Commentary on Abstracts #2130 and #2257

February 2, 2006

Neovascularization has been shown to be a critical step in the progression of metastatic disease. Most tumors in humans do not grow beyond 2 to 3 mm³ without neovascularization. Angiogenesis increases tumor growth via perfusion and paracrine

Neovascularization has been shown to be a critical step in the progression of metastatic disease. Most tumors in humans do not grow beyond 2 to 3 mm³ without neovascularization. Angiogenesis increases tumor growth via perfusion and paracrine production of growth factors by endothelial cells or their release by macrophage and other host cells (Nature Med 1:27-31, 1995). Targeting the endothelial compartment of a tumor may induce a harmless state of dormancy without toxicity or drug resistance and, in combination with cytotoxic therapies, may potentiate shrinkage of tumors and maintain them in a dormant state. Since antiangiogenic drugs work on the endothelial cells and not on the tumor cells per se, they could potentially be active against chemotherapy-resistant tumor cells (Nature Med 2:689-692, 1996).

Thalidomide in Combination Therapy

In tumor-bearing animals, the combination of antiangiogenic and cytotoxic therapy can be curative, whereas either agent alone is only inhibitory (Int J Cancer 57:920-925, 1994). These data suggest that the therapy directed against both the endothelial- and tumor-cell components of a tumor is more effective than therapy only against tumor cells. Abstracts #2130 and #2257 are preliminary reports of clinical trials using the combination of standard chemotherapy with thalidomide (Thalomid) in advanced non–small-cell lung cancer and metastatic melanoma, respectively.

Merchant et al (abstract #2130) conducted a pilot study to assess the safety of the combination of thalidomide with carboplatin (Paraplatin) and paclitaxel (Taxol) in the treatment of patients with unresectable stage III and IV non–small-cell lung cancer. Thalidomide was escalated from 200 mg/d to the target dose of 1,000 mg/d. To date, only nine patients have been treated. Although no responses have been seen, eight patients have stable disease, and only one patient has had disease progression. The most frequent side effects noted were fatigue, myalgia, constipation, and neuropathy. These preliminary results suggest that thalidomide is safe and well tolerated when combined with carboplatin and paclitaxel. Although additional follow-up is needed, the preliminary data did not demonstrate synergistic antitumor activity when thalidomide is combined with the cytotoxic therapy.

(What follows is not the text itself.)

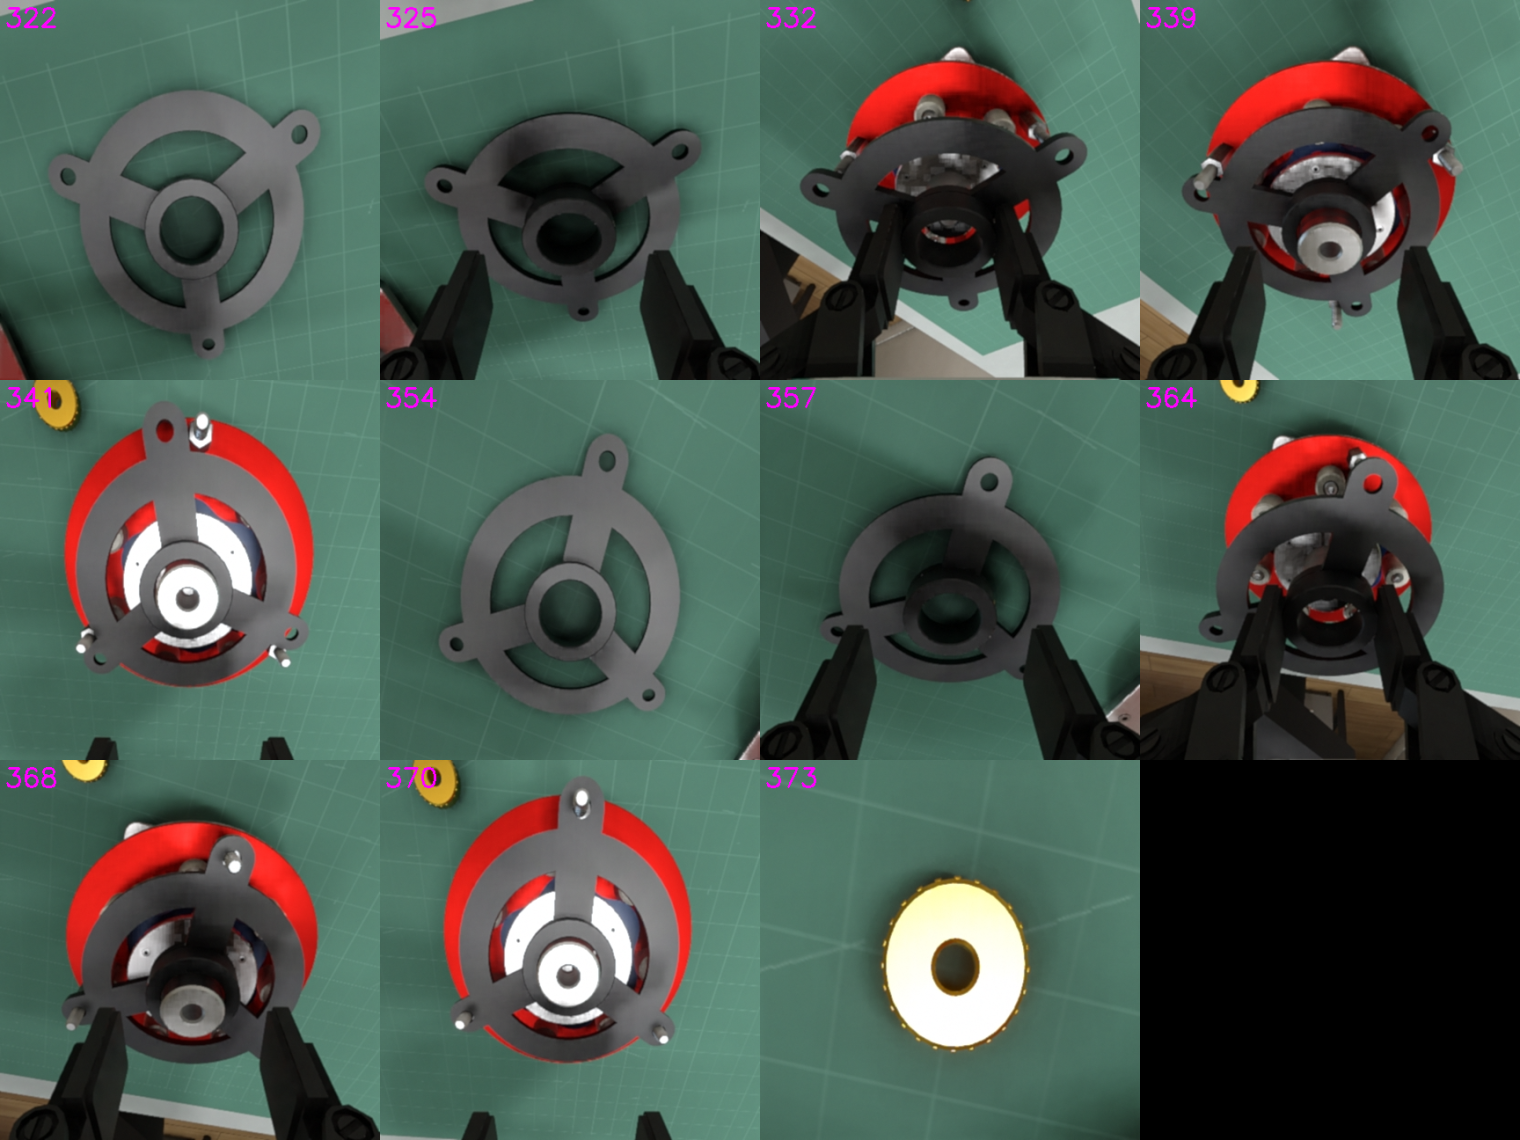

The oral agent temozolomide (Temodar) is an effective alternative to dacarbazine (DTIC-Dome) for patients with metastatic melanoma. Clinical studies have demonstrated that temozolomide penetrates the blood-brain barrier, and temozolomide-treated patients had twofold higher exposure to the active metabolite MTIC than dacarbazine-treated patients. Hence, temozolomide may offer better control of systemic disease and the benefit of treating subclinical and clinical central nervous system metastases. Arance et al (abstract #2257) reported the preliminary results of an ongoing three-arm phase II study aiming to assess the efficacy of temozolomide in an 8-hourly schedule against the 24-hour schedule in combination with either interferon alfa or thalidomide. This study is designed to enhance the antitumor activity of temozolomide by (1) altering the administration schedule to deplete the protein O6-alkylguanine-DNA alkyltransferase, a major determinant of resistance to temozolomide; (2) combining it with interferon alfa, a biologic response modifier with antitumor activity as monotherapy; and (3) combining it with the antiangiogenic agent, thalidomide. Thalidomide is administered at a fixed dose of 100 mg/d. The preliminary data showed the treatment in all arms are well tolerated, and no significant differences in toxicity or efficacy were identified at this early stage.

In summary, thalidomide has a broad spectrum of activity in many malignancies; it is available in a well-tolerated oral form; it has predictable side effects that are managed easily; and it may have additive or synergistic effects when given with other chemotherapeutic agents with nonoverlapping toxicity profiles. An issue of major interest in clinical trials and general practice is the biological optimal dose of thalidomide to be used, especially when it is combined with cytotoxic agents.